Post
Very much so. One thing I remember clearly from the pandemic was hearing how exhausted and miserable parents were, and being completely unable to relate. My days were huge empty blocks of time, filled with too much solo drinking, too many video games, and lots of staring at the ceiling.
‪Deborah Ahrens‬
 ‪@deborahahrens.bsky.social‬
· 5d
I think perspectives on this may vary based on whether or not people had kids at the time. I remember going to meetings online where some colleagues were thriving on virtual yoga and baking, and those of us with kids had been up since 4 putting in a half-day of work before kids needed homeschool.
11:23 PM · Apr 18, 2026
There was stress but it was latent stress and I could avoid it by mentally checking out on the couch for hours. It was deenergizing, not because I was tired but because without people or structure doing things became tiring.
I got very, very good at cooking, years of my life evaporated like smoke, a friend got PTSD from working in an ER. My brain has mostly edited out the bad parts so now I sometimes miss the wierd silence even though it was hell
Like I posted a picture of a dinner I made and someone thought I’d broken quarantine and gone to a nice restaurant. I lost that skill after having a kid and that’s the thing I really miss lol
The other thing about having kids at the time is that for most parents fear/stress about your own or others’ health is extremely different than fear about your child’s health and wellbeing.
My job was very suited for WFH, and my team actually got hit with a prolonged bout of high workload for most of 2020. My work-life balance suffered, but I also developed a certain mastery in that particular type of work. I got a lot of recognition and a chonky raise during it. 1/?
I was kept a touch too busy to really worry about the isolation, while, at the same time, working late some days meant there was a LOT of leeway to go, "I know it's 2PM, but I worked til 10 last night and I need to go get groceries." And I got to shop in a practically empty store 2/?
with the perfect excuse to stay feet away from the few people I saw, with a mask hiding me from the obligation to do more than nod from a distance. Then, days I didn't have to work late involved quiet, solitary evenings doing whatever I wanted. 3/?
As a high functioning introvert living in a small but luxury apartment at the time, I was stressed and worried but also weirdly thriving. Then, at the very start of Dec 2020, I caught COVID. It never got into my chest, so I never felt close to hospitalization, but 4/?
I was so horribly, wretchedly brainfogged I only now, in retrospect, realize how very close to redlining my system I got, by myself in that apartment. I got the two weeks paid COVID leave, and I'd already put in for two weeks Xmas/NewYear leave. A whole month which I spent in recovery 5/?
I was so bad off, my boss required me to log in briefly three times a week for video chat wellness checks. It took three weeks before I was strong enough to walk downstairs from my third floor apt. And I developed Long COVID. The brainfog still hasn't fully gone away. 6/?
I am simply not as smart as I was in November 2020, anymore. Despite grabbing the vaccine and staying up to date and continuing avoidance protocols, I have since also caught Delta (just as bad), Omicron, and possibly two other unconfirmed minor variants. I'm a COVID magnet 7/?
I have since moved on to a better, higher paying job that is still WFH. But despite medication that prevents The Stupids version of brainfog for me, my executive function remains so wrecked that I sometimes go weeks without doing anything for my job, then rush to catch up...if I can 8/?
So, while my lockdown experience wasn't great; it was the last time I was WELL. I have been sick for five fucking years straight. I spend entire work weeks screaming in my head to just DO SOMETHING and can't manage it. All my PTO goes to the days I can't cover for or can't sit upright, now. 8/?

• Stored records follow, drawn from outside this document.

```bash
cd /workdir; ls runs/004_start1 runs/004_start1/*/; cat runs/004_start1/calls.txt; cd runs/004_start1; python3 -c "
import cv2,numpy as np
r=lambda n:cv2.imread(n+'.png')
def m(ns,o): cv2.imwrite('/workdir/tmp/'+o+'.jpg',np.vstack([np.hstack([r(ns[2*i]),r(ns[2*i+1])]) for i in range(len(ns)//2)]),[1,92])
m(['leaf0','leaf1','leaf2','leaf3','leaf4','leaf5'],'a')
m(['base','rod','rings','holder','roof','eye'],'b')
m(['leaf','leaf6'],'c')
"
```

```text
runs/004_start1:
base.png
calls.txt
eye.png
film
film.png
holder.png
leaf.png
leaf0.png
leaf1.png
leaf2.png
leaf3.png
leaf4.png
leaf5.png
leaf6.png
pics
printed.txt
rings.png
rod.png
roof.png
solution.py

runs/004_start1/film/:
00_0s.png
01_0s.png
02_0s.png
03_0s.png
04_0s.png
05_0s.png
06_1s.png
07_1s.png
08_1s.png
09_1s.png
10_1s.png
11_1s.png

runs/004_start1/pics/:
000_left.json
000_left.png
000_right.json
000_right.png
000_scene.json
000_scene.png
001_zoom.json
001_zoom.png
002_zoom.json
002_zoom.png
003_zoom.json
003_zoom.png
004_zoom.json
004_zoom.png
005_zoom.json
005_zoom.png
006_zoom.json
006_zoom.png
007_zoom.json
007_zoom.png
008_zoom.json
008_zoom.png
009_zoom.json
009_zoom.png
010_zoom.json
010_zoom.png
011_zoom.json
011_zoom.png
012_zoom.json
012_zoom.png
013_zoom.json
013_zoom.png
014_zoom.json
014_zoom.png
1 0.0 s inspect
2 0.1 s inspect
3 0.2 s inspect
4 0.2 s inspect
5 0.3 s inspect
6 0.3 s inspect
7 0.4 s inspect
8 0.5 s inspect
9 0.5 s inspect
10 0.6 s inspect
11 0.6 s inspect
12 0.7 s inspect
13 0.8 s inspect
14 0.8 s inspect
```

Look, I just messed up the count/numbering of the post above, only nine posts in. That is the life I have lived since the COVID lockdown - no medical answers, just my doctors doing my best at trying whatever we read about online. And I am only aware of my situation because of how bad it is. 10/?
So grateful my kids were in high school at the time and we lived a short bike ride to the beach.
That had its own problems. Our oldest was in her senior year so missed prom, end of her lacrosse season, in person graduation, and I think just the past year overcoming some of the interpersonal setbacks caused by that.
Everybody was drinking/smoking/vaping on zoom calls back then. I burned through Netflix. I used to be a public school teacher so I was used to being with kids like 8-9 hrs a day. But not 24 hrs a day. I think parents were drinking solo too.
Yeah, I think your own experience here might be coloring things for you man. Vulnerable populations weren’t happy about isolation, there were grandpas hugging kids through fucking tarps… I was glad to have said superdole so I could take care of my mom and my daughter. I liked the SAFETY of the net.
I think this is why the pandemic is so warping in a way. People had wildlu different experience. Lots of people did have an experienfe like wills and lots of people didnt.